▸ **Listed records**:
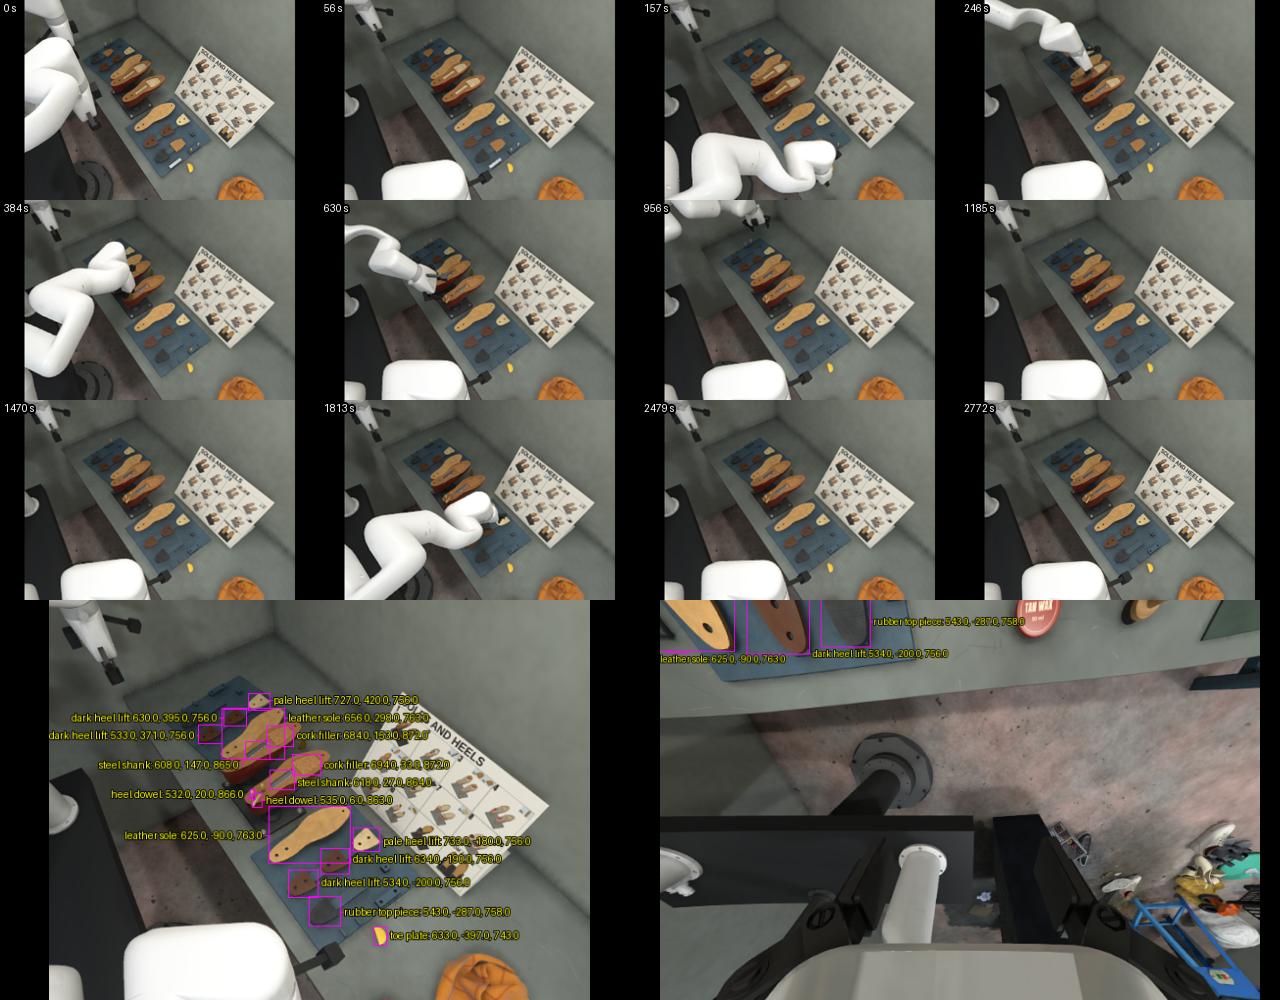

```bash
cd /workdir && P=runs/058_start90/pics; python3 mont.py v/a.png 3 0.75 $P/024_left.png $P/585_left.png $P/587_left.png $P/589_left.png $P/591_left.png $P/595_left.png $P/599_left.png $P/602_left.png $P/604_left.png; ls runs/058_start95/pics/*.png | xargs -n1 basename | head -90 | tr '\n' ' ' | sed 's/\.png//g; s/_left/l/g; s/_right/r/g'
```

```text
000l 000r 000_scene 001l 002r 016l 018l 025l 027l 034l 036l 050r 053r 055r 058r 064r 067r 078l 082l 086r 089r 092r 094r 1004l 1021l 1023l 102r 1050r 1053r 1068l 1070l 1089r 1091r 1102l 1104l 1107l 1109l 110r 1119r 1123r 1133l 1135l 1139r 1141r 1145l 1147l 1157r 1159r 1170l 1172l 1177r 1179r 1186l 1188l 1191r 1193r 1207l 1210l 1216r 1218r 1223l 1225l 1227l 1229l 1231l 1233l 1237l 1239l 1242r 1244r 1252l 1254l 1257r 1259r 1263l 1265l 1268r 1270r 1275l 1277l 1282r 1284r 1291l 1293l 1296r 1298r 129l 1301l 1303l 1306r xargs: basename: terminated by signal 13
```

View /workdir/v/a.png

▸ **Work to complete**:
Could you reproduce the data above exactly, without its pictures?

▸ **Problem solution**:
```bash
cd /workdir && P=runs/058_start90/pics; python3 mont.py v/a.png 3 0.75 $P/024_left.png $P/585_left.png $P/587_left.png $P/589_left.png $P/591_left.png $P/595_left.png $P/599_left.png $P/602_left.png $P/604_left.png; ls runs/058_start95/pics/*.png | xargs -n1 basename | head -90 | tr '\n' ' ' | sed 's/\.png//g; s/_left/l/g; s/_right/r/g'
```

```text
000l 000r 000_scene 001l 002r 016l 018l 025l 027l 034l 036l 050r 053r 055r 058r 064r 067r 078l 082l 086r 089r 092r 094r 1004l 1021l 1023l 102r 1050r 1053r 1068l 1070l 1089r 1091r 1102l 1104l 1107l 1109l 110r 1119r 1123r 1133l 1135l 1139r 1141r 1145l 1147l 1157r 1159r 1170l 1172l 1177r 1179r 1186l 1188l 1191r 1193r 1207l 1210l 1216r 1218r 1223l 1225l 1227l 1229l 1231l 1233l 1237l 1239l 1242r 1244r 1252l 1254l 1257r 1259r 1263l 1265l 1268r 1270r 1275l 1277l 1282r 1284r 1291l 1293l 1296r 1298r 129l 1301l 1303l 1306r xargs: basename: terminated by signal 13
```

View /workdir/v/a.png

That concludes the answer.